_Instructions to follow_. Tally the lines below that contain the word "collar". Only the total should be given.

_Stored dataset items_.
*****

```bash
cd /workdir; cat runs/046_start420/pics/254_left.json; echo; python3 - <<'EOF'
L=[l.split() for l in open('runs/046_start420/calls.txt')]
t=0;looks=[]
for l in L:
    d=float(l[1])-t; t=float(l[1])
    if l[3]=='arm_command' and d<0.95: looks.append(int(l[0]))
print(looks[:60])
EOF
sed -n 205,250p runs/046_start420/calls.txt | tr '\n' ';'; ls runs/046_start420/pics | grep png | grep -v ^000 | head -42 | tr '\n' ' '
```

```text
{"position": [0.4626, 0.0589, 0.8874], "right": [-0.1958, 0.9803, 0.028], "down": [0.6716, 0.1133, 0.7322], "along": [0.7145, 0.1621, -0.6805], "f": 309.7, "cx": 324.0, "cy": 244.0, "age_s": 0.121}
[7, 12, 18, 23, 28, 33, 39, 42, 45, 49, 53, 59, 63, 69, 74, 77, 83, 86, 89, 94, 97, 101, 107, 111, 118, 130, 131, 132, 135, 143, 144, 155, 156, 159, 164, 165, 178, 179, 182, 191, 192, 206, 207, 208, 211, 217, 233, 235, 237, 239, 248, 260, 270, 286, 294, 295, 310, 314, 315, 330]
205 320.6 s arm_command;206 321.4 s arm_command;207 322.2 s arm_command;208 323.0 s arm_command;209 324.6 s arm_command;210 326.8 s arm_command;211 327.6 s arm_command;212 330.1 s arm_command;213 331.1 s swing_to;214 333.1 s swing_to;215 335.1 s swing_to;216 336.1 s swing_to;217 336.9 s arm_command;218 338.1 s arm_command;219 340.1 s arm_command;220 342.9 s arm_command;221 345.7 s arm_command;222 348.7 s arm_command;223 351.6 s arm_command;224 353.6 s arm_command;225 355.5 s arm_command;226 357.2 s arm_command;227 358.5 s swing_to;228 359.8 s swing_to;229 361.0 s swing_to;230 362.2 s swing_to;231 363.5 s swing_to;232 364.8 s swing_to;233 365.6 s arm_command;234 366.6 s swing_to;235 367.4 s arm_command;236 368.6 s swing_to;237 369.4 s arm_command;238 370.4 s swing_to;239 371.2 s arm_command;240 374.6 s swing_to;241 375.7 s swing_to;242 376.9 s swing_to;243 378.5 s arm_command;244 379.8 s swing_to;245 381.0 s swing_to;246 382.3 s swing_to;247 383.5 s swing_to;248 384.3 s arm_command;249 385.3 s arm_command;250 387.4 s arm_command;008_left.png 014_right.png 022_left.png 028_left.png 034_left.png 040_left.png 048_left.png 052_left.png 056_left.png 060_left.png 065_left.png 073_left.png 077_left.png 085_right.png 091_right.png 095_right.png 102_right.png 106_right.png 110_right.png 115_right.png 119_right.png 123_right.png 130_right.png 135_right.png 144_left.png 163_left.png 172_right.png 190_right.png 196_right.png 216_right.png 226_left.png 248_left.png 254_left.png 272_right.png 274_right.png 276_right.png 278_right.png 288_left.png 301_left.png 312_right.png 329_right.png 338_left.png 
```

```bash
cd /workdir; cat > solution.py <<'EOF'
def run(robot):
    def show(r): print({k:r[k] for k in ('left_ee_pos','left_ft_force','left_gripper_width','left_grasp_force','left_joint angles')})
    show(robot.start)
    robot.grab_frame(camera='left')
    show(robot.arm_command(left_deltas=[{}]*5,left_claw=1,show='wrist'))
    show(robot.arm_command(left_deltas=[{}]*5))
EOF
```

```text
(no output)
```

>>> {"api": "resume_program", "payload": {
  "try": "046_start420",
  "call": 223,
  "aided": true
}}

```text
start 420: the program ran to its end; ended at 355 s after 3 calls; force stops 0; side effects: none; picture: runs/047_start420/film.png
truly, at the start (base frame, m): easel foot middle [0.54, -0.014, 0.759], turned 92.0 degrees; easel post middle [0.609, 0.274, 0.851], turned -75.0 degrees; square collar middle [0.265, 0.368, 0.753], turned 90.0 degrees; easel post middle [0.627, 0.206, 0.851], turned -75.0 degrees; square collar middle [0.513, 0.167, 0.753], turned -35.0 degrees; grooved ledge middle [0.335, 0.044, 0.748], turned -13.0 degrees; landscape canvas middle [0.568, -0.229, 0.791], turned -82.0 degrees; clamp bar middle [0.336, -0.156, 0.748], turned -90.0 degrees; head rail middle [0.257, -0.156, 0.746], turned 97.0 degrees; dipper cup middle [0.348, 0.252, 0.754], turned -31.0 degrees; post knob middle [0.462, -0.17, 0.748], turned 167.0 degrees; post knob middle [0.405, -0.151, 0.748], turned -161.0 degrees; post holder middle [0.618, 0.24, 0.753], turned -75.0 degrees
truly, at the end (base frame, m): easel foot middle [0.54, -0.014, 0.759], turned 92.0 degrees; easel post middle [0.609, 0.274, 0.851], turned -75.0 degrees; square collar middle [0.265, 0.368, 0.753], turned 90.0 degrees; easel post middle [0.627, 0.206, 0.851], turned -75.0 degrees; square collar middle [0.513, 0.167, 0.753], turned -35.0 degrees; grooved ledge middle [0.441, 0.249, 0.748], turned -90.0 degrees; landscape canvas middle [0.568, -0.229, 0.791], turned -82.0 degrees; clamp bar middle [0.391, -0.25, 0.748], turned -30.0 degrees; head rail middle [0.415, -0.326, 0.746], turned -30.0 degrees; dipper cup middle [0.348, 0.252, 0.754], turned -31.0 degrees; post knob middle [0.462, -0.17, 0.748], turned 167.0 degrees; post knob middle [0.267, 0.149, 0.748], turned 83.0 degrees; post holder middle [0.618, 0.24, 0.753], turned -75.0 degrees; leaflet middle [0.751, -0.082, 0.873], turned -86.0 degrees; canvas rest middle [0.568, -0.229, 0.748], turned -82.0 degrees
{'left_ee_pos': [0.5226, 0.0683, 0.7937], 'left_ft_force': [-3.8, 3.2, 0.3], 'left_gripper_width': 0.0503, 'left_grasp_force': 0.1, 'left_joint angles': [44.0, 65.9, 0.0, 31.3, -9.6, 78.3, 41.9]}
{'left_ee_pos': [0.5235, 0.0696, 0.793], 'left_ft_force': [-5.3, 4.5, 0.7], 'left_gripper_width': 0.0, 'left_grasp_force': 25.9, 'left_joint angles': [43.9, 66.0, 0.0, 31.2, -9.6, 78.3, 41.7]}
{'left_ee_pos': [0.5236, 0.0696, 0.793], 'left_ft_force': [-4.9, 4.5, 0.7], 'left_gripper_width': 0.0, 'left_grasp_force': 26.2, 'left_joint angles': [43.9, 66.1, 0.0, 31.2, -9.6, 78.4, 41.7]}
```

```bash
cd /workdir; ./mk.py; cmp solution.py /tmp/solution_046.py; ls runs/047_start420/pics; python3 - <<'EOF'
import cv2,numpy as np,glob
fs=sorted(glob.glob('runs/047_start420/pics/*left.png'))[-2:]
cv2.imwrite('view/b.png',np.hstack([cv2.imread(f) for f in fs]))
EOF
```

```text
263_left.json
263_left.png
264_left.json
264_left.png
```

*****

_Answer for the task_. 2